Oggi, sono relativamente pochi i giovani che oggi frequentano gli ambienti educativi, la maggior parte si trova nei luoghi di divertimento, nelle attività sportive o nel “branco”, spacciano droga e sono armati. Spigoli e ombre caratterizzano i giovani e i loro desideri e affetti, a volte scomposti.

Secondo Papa Francesco, anche la realtà della gioventù è come un poliedro: “Se al poliedro si tolgono gli spigoli e si cancellano le diverse facce, lo si riduce a una figura piatta, senza spessore e senza profondità. Ma, se lo si valorizza con sapienza per ciò che è, se ne può ricavare un’opera d’arte”. P. Marco, durante la sua vita, ha curato le ferite dei giovani con abilità e saggezza. 

Così hanno testimoniato i suoi alunni e amici: “fortiter in re – in corde firmitas” affrontava le loro ferite con cuore e forza paterna; “suaviter in modo – in opere charitas” con gesti e modi di dolcezza materna; “clariter in verbis – in ore veritas”, con parole chiare, dirette e veraci. 

Educare non è trasmettere solo conoscenze ma è curare le ferite e le fragilità che abbracciano ogni aspetto dalla vita dei giovani, dalla sessualità, all’identità di genere, all’affettività, all’intelligenza.  Custodire vuol dire prendersi cura, con “speranza di frutto” e con una buona dose di autoironia, davanti alle difficoltà e incomprensioni nello svolgimento del lavoro di orientamento.

L’antitesi della fragilità adolescenziale e delle ferite dei giovani è la violenza dei giudizi e delle condanne. P. Marco, sapeva bene che la domanda di affetto è il nervo scoperto per ogni ragazzo ma è anche motore che ti fa esistere per qualcuno, non sei più invisibile.

La domanda di amore è tentativo di colmare una carenza, che non sarà mai saturata. Senza amore non c’è educazione né cura. I ragazzi vanno amati come “cari figlioli” con amore di piena gratuità, funzionale al benessere del ragazzo non al proprio autocompiacimento.

Il disagio giovanile, in una visione di educazione integrale, può essere la leva terapeutica fondamentale per trovare nei giovani stessi le risorse per attivare dei processi di cura e riparazione, altrimenti impossibili. Se trattiamo duramente i ragazzi che non riescono a verbalizzare e a spiegare la propria sofferenza, finiamo per non capirli.

Gli educatori, oggi, hanno il compito di attivare programmi strutturali dedicati alla prevenzione e all’ascolto, per aiutare i ragazzi e le famiglie. I ragazzi sono irrequieti, arrabbiati, hanno un carico di sofferenza che gli adulti possono solo intuire. Se il disagio psicologico degli adolescenti è preoccupante, quelli con background familiare in crisi rappresentano una fragilità nella fragilità.
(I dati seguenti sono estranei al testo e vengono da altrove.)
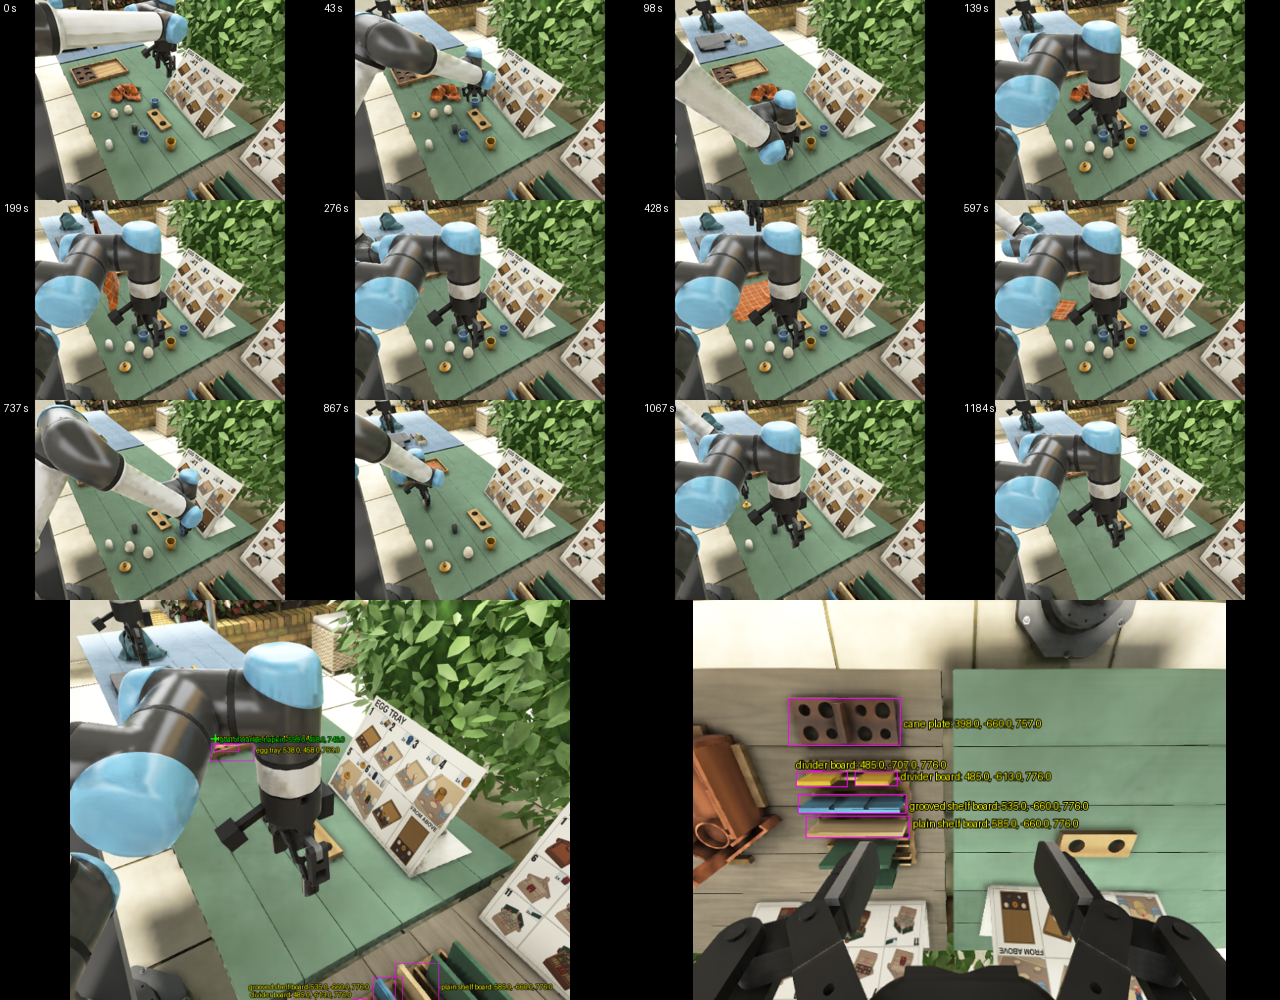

Il loro disagio spesso è “invisibile”, li fa sparire dai registri della società e nessuno sa perché.

Altre ferite sono l’isolamento, la chiusura, un muro che non si riesce a scalfire, la dipendenza dai social. Sono attratti da una cultura del consumo rapido di cose e informazioni, di svago istantaneo. Hanno poca propensione alla curiosità che richiede sforzo della ricerca, preferiscono trovare tutto risolto e presto con i mezzi tecnologici a disposizione, coerenti con la sindrome dei “like” da cui sono affetti. Non capiscono quanto nel funzionamento dei social ci sia una logica “economica” che, attraverso sofisticate analisi, riesce a profilare le loro caratteristiche personali e le mette adisposizione del “libero mercato”, creando allucinazioni pericolose di dipendenza dalla gestione autoritaria del potere/social.

Ragazzi, stare attenti a quello che dite o scrivete, perché non scompare nulla quando si cancella, in ogni comunicazione si metti in gioco la propria vita, ogni vostro testo può essere un pretesto per altri nonostante le vostre migliori intenzioni.